Natural Streams & Floodplains

Condition Min Typical Max Source
Minor stream, clean, straight 0.025 0.030 0.033 Chow (1959)
Minor stream, winding, some pools 0.033 0.040 0.045 Chow (1959)
Floodplain, pasture, short grass 0.025 0.030 0.035 Chow (1959)
Floodplain, heavy brush, summer 0.070 0.100 0.160 Chow (1959)

Design Guidance

Selecting n Values

  • Use typical values for preliminary design
  • Use maximum values when computing flood elevations or checking capacity
  • Use minimum values when computing velocities for erosion analysis
  • Consider future conditions (vegetation growth, sediment deposits, aging)

Composite n Values

For channels with varying roughness along the perimeter, calculate a composite n using Horton's equation or Einstein's method. Generally, use a weighted average based on wetted perimeter.

Riprap Estimation

For riprap-lined channels, Manning's n can be estimated using: n = 0.039 D501/6 where D50 is the median stone diameter in feet.

Where These Values Come From

The coefficients on this page are compiled from the standard hydraulic engineering references used across the profession — the same sources cited in agency design manuals. Pipe values (concrete, corrugated metal, PVC/HDPE, steel) come primarily from Chow (1959), FHWA HEC-22, and FHWA HDS-4. Open-channel and natural-stream values come from Chow (1959), USACE EM 1110-2-1601, and FHWA HEC-15. Each row in the interactive table above lists its specific source when expanded, so you can cite the exact reference in a design report.

  • Chow, V.T. (1959). Open-Channel Hydraulics. McGraw-Hill, Table 5-6.
  • FHWA HEC-22 (2009). Urban Drainage Design Manual, 3rd Ed. Tables 3-5, 3-6.
  • FHWA HDS-4 (2012). Introduction to Highway Hydraulics, Table 5-1.
  • USACE EM 1110-2-1601 (1994). Hydraulic Design of Flood Control Channels.
  • FHWA HEC-15 (2005). Design of Roadside Channels with Flexible Linings.

Frequently Asked Questions

What is Manning's n for concrete pipe?

Use n = 0.013 as the typical design value for precast concrete pipe with good joints, ranging from 0.011 (smooth monolithic finish) to 0.015 (rough joints). Cast-in-place with steel forms is about 0.013; aged or deteriorated pipe rises to 0.017-0.020. Source: Chow (1959) and FHWA HEC-22.
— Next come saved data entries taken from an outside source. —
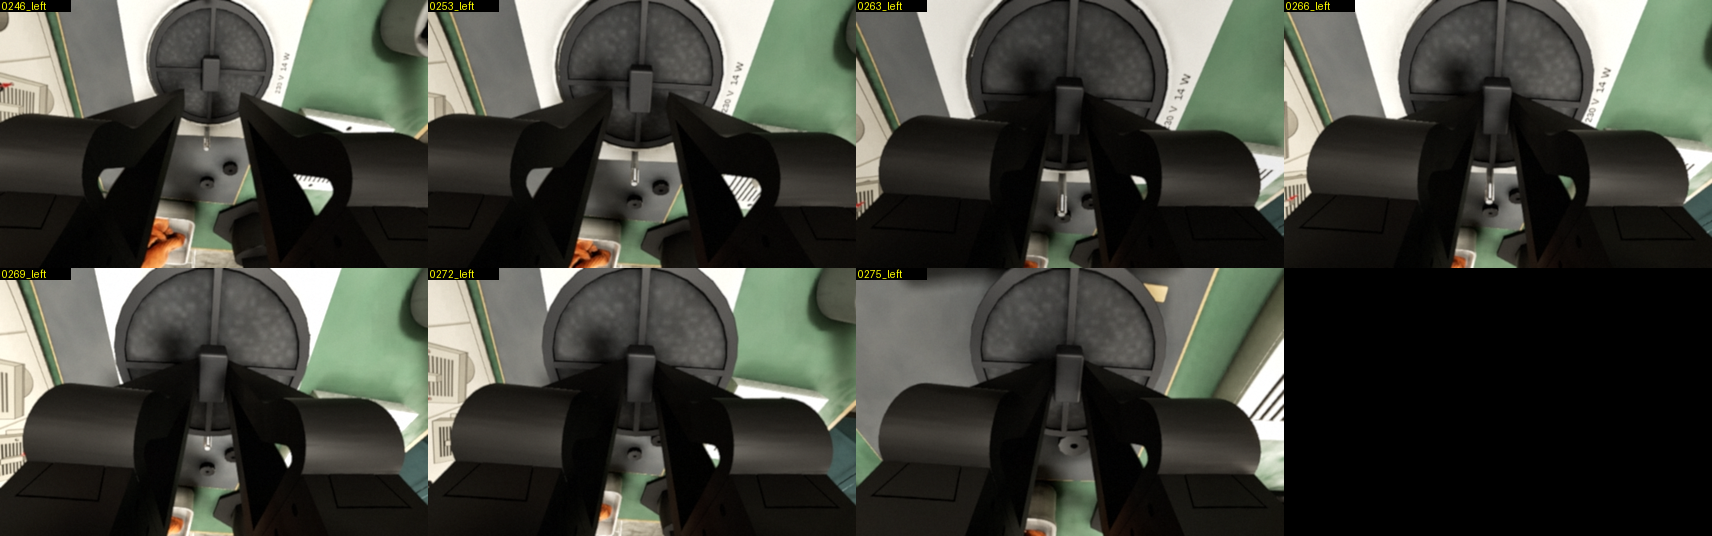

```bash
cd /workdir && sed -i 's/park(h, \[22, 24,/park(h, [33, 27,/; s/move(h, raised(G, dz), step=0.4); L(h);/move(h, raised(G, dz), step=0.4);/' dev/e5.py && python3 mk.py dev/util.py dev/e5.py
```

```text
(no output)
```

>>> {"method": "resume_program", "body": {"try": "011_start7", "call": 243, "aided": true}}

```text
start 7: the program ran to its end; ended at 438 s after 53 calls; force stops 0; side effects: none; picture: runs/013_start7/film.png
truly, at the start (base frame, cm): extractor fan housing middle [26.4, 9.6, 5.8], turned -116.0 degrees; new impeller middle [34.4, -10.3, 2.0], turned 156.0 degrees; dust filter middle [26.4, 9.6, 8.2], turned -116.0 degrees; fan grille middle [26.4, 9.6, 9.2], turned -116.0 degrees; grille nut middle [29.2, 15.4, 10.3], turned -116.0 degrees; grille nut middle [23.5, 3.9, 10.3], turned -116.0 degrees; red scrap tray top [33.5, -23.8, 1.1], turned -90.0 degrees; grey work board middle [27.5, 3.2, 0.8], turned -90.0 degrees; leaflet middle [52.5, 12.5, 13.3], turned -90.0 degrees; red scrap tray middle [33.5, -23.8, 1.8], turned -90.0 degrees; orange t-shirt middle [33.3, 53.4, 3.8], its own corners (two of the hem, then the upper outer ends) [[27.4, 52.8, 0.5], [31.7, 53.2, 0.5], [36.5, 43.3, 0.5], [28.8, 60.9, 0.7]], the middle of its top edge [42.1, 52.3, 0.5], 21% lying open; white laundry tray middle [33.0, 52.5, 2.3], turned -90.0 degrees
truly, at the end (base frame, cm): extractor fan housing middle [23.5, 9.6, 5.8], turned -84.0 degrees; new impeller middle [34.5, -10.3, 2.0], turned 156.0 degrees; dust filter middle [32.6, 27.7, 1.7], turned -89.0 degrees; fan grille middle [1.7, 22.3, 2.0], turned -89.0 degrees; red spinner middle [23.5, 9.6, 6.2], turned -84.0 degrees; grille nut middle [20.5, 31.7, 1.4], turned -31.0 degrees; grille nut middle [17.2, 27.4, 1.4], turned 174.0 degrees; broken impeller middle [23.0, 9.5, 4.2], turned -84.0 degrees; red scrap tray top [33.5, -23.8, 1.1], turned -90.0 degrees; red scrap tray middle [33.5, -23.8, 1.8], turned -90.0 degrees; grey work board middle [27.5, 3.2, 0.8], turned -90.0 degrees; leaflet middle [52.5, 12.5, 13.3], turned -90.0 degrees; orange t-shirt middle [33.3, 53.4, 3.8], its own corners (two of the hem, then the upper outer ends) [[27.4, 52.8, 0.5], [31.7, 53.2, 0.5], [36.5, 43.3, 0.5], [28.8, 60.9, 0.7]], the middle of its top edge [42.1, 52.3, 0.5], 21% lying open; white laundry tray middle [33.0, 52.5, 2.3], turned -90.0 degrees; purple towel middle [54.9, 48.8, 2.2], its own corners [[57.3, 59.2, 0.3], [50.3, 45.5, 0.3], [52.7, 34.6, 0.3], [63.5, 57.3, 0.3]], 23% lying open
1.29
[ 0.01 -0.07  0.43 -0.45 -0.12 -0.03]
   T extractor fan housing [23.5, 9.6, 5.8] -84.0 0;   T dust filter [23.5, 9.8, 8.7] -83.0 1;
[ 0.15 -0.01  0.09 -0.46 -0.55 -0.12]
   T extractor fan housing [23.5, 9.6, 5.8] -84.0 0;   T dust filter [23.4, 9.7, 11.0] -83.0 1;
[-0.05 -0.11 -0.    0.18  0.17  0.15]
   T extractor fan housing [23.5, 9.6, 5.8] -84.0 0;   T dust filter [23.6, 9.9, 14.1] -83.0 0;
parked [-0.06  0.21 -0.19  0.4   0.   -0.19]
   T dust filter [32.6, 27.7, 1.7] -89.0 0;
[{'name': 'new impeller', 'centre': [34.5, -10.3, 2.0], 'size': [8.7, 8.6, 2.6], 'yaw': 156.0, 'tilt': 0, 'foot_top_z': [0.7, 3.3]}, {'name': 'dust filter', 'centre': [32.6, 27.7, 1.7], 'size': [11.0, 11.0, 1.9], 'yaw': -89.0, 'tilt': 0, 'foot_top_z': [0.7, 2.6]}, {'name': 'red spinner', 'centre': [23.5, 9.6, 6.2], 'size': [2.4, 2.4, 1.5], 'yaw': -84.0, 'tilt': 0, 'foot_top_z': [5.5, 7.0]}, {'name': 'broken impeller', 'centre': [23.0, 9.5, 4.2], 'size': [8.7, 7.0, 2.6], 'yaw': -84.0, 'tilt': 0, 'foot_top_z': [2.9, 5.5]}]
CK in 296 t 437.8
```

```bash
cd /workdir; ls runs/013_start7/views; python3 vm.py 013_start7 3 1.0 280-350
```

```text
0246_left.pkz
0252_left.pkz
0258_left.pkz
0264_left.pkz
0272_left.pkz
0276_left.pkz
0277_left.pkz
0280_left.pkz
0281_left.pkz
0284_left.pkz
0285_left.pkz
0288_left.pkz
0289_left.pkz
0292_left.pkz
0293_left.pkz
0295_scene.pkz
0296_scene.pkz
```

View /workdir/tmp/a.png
What is Manning's n for corrugated metal pipe (CMP)?

For standard 2-2/3 x 1/2 in (68 x 13 mm) corrugated metal pipe, use n = 0.024 typical (range 0.022-0.026). Larger 3 x 1 in corrugations run about 0.028, and 6 x 2 in structural plate about 0.035. A fully smooth-lined CMP drops to roughly 0.013. Source: FHWA HDS-4.
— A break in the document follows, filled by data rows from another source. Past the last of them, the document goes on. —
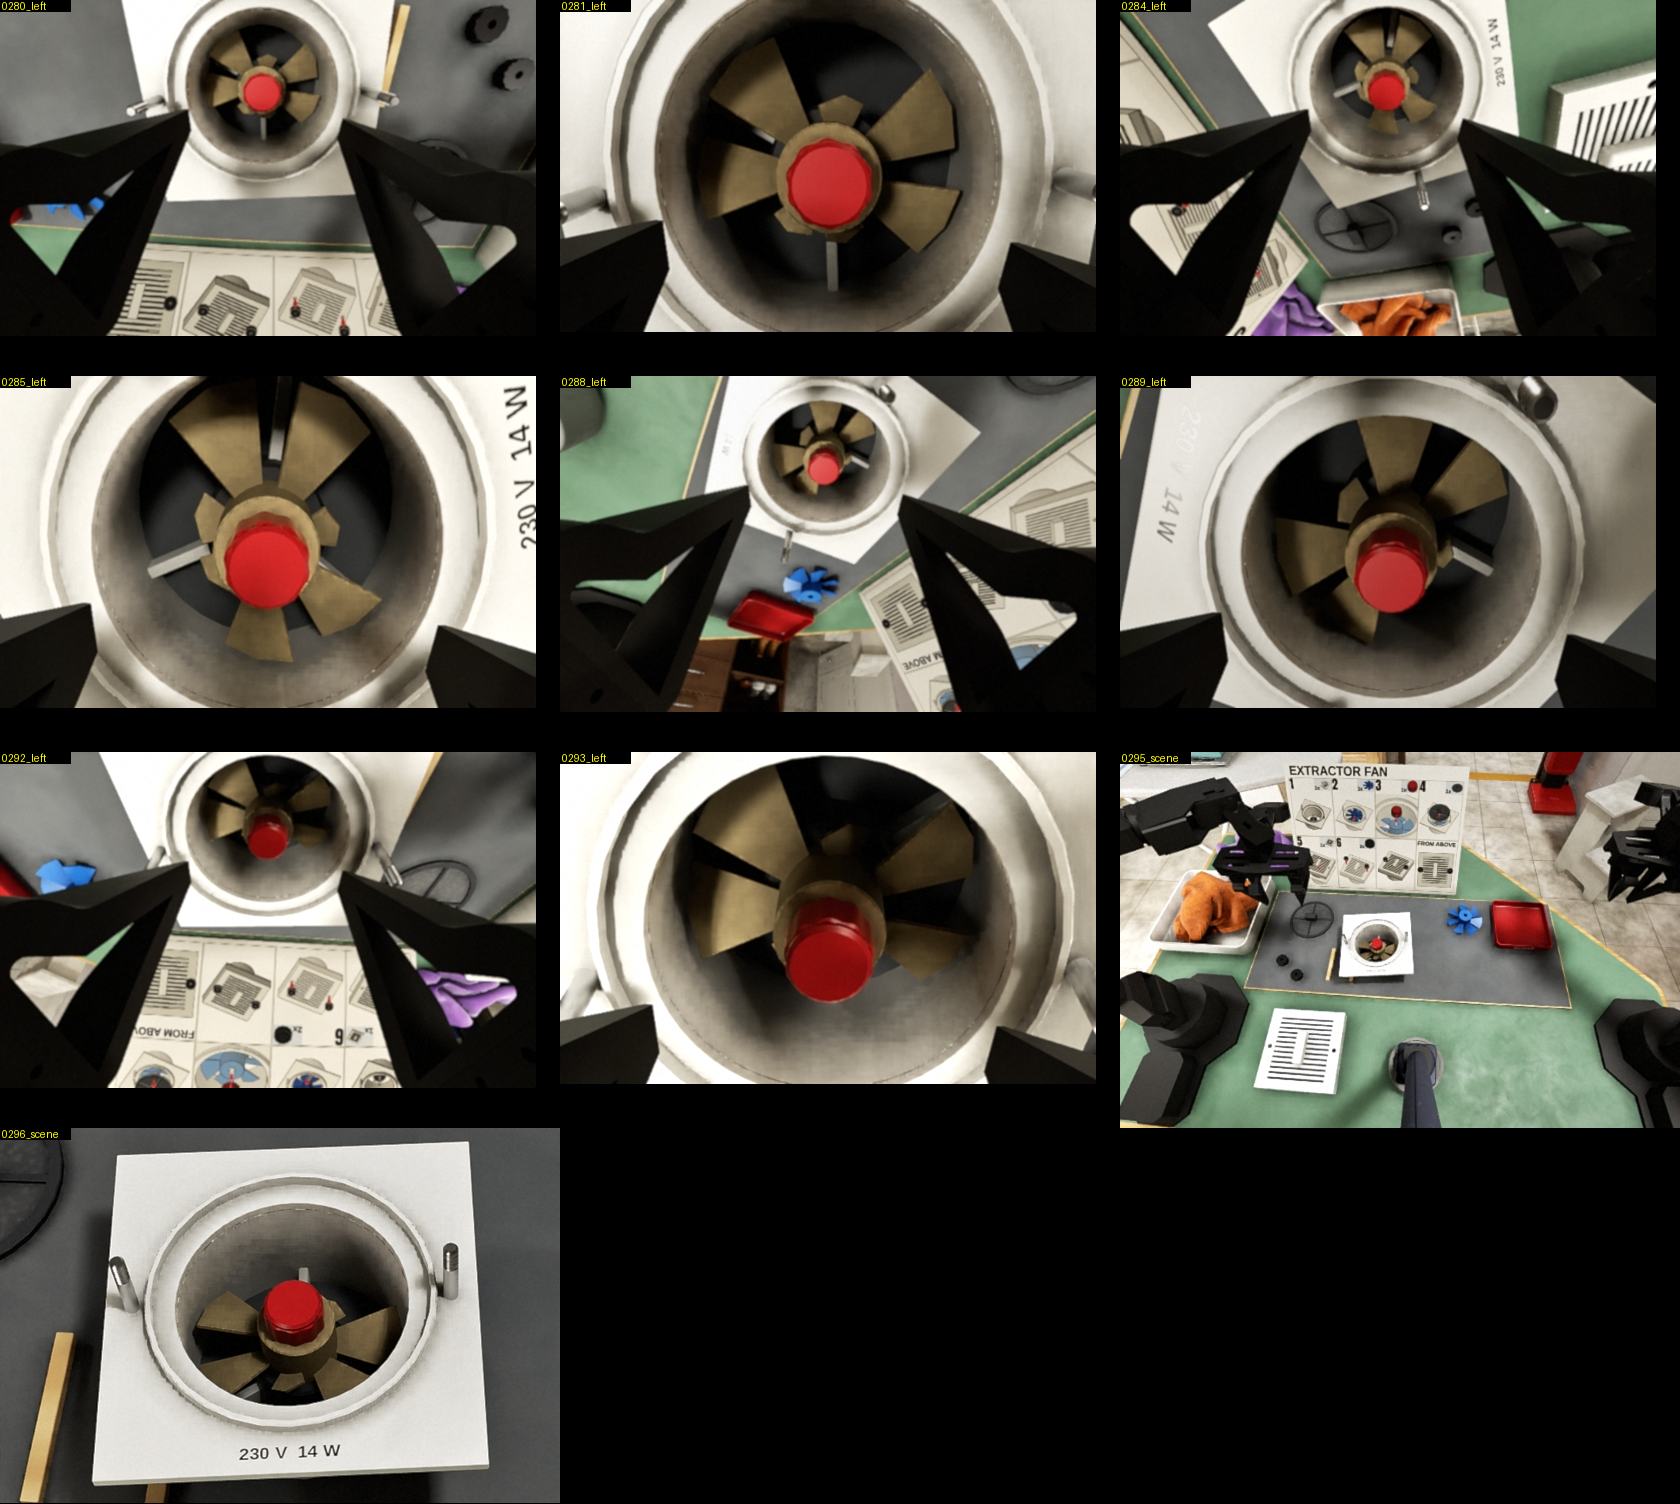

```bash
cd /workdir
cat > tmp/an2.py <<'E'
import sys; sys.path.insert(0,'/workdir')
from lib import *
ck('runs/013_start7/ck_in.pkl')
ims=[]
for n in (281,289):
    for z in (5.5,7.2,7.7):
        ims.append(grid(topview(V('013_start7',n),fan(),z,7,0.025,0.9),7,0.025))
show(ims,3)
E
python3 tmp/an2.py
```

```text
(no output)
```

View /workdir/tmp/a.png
What Manning's n should I use for PVC or HDPE pipe?

For smooth-wall PVC use n = 0.010 (range 0.009-0.011). Smooth-wall HDPE is about 0.011, and dual-wall corrugated HDPE with a smooth liner is 0.012. Single-wall corrugated HDPE with a corrugated interior is much rougher at about 0.020. Source: FHWA HEC-22.
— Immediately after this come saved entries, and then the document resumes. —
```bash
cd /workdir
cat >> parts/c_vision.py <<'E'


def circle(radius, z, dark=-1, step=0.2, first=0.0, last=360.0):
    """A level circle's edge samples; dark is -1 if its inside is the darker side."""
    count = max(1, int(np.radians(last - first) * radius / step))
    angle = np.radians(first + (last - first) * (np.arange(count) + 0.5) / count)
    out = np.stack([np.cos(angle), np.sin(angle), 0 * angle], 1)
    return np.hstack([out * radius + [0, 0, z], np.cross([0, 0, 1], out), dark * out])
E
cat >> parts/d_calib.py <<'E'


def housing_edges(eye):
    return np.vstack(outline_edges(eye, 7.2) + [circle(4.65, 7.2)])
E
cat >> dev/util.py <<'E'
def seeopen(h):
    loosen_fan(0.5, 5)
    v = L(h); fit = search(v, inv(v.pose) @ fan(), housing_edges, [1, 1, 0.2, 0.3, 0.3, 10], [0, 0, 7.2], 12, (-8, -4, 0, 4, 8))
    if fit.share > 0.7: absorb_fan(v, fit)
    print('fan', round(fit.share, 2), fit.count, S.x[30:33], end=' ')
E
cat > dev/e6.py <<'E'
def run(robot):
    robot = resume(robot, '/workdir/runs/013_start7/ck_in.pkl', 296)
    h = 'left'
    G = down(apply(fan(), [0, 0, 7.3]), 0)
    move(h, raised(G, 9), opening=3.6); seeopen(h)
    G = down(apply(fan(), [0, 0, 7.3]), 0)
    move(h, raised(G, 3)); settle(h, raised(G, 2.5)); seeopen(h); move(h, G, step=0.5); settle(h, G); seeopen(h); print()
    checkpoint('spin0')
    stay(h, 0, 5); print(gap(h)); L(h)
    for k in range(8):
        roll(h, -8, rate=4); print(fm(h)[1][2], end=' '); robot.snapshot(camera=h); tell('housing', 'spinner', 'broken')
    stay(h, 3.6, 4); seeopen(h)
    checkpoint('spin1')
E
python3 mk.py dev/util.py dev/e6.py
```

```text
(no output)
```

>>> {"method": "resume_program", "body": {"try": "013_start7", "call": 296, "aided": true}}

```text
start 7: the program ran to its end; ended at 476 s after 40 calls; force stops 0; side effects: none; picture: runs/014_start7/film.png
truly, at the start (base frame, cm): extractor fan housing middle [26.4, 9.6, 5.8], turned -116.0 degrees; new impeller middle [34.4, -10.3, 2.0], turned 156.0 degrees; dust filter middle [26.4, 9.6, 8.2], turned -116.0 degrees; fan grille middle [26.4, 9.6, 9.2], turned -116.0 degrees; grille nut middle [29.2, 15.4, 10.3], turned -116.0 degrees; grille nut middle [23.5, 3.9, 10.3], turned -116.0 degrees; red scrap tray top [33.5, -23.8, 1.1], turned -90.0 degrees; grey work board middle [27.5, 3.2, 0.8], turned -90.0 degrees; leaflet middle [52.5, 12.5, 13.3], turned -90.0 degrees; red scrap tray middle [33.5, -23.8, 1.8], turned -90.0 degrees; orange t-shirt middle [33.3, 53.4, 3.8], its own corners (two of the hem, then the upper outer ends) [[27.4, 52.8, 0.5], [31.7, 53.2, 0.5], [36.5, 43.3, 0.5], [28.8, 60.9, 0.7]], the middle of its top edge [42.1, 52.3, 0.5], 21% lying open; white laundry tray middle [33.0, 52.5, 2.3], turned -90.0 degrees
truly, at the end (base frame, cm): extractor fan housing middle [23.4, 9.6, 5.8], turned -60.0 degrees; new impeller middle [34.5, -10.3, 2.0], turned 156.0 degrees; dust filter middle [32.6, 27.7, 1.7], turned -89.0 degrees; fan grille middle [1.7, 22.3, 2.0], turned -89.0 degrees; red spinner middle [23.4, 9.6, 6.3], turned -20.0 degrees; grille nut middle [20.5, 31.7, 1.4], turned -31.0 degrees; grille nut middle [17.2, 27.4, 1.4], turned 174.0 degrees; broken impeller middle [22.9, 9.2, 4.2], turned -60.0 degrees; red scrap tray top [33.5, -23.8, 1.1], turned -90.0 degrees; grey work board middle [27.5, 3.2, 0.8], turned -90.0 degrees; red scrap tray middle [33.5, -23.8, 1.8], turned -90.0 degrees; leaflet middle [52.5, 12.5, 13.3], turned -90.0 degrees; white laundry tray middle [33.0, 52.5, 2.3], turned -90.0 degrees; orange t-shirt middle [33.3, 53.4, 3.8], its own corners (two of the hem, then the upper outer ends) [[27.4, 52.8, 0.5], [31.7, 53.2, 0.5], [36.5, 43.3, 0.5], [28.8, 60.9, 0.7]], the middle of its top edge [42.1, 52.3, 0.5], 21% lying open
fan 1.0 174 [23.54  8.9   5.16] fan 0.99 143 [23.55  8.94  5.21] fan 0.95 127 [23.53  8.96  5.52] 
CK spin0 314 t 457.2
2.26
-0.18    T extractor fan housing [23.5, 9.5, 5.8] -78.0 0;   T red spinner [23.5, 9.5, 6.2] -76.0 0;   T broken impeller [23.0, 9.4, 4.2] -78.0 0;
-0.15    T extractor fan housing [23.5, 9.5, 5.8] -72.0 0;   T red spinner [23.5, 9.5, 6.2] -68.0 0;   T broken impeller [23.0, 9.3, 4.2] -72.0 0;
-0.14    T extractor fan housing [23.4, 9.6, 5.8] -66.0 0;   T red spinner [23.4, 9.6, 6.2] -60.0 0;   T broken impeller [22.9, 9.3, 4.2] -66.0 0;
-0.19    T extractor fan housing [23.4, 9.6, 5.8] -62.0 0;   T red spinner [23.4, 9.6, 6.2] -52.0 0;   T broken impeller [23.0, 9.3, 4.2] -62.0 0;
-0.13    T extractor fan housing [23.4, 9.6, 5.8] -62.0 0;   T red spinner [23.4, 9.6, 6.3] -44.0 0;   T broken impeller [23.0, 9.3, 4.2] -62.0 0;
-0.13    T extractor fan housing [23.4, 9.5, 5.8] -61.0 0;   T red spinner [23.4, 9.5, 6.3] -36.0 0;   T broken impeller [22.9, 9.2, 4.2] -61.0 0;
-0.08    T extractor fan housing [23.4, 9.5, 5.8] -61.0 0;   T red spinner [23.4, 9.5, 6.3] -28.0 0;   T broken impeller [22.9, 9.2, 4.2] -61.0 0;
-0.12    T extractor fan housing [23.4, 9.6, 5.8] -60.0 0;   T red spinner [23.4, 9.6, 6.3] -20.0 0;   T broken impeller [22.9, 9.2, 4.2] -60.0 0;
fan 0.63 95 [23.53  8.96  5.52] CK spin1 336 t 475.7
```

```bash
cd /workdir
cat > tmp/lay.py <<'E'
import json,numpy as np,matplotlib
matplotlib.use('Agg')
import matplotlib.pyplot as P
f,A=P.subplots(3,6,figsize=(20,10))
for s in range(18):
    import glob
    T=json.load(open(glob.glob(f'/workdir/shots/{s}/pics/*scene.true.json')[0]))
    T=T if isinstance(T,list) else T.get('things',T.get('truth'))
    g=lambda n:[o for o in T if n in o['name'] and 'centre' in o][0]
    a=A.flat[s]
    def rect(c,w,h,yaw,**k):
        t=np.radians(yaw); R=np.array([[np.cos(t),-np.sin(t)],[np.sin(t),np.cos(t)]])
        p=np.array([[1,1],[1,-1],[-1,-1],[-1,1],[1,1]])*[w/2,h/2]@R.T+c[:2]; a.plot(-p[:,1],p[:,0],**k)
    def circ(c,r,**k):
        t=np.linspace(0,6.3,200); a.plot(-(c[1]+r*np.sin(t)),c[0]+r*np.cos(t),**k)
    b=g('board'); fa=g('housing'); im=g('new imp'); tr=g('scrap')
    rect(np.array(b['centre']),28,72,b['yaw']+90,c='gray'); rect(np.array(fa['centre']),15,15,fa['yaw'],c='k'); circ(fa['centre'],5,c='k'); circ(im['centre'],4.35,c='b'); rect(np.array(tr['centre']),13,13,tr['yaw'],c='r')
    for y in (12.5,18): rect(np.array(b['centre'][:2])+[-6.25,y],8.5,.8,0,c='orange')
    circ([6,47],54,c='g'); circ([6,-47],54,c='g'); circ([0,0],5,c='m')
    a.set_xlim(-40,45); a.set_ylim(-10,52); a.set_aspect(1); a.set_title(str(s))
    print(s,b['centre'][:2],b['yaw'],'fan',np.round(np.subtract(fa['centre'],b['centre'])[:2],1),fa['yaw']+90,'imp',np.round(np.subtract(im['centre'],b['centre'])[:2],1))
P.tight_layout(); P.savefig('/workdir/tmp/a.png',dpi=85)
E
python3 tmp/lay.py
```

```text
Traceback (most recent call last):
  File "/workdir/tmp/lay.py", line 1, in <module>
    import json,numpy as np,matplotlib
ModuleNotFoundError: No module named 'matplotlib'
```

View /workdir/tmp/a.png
What is Manning's n for steel pipe (0.012)?

Smooth, coated steel pipe uses n = 0.012 typical (range 0.010-0.014), which is the widely cited 0.012 value for commercial steel pipe. Riveted and spiral steel is rougher at about 0.015. Source: FHWA HEC-22 for coated steel; Chow (1959) for riveted and spiral.

What Manning's n should I use for a concrete-lined channel?

For a trowel-finished concrete channel use n = 0.013 (range 0.011-0.015). A float finish is about 0.015, unfinished as-cast concrete about 0.017, and gunite 0.019-0.022 depending on smoothness. Source: Chow (1959) and USACE EM 1110-2-1601.

What is Manning's n for a natural stream or channel?

A clean, straight minor stream uses n = 0.030 typical (range 0.025-0.033). Winding streams with pools run 0.040-0.045, weedy sluggish reaches 0.070, and heavily vegetated floodplains can exceed 0.100. Source: Chow (1959).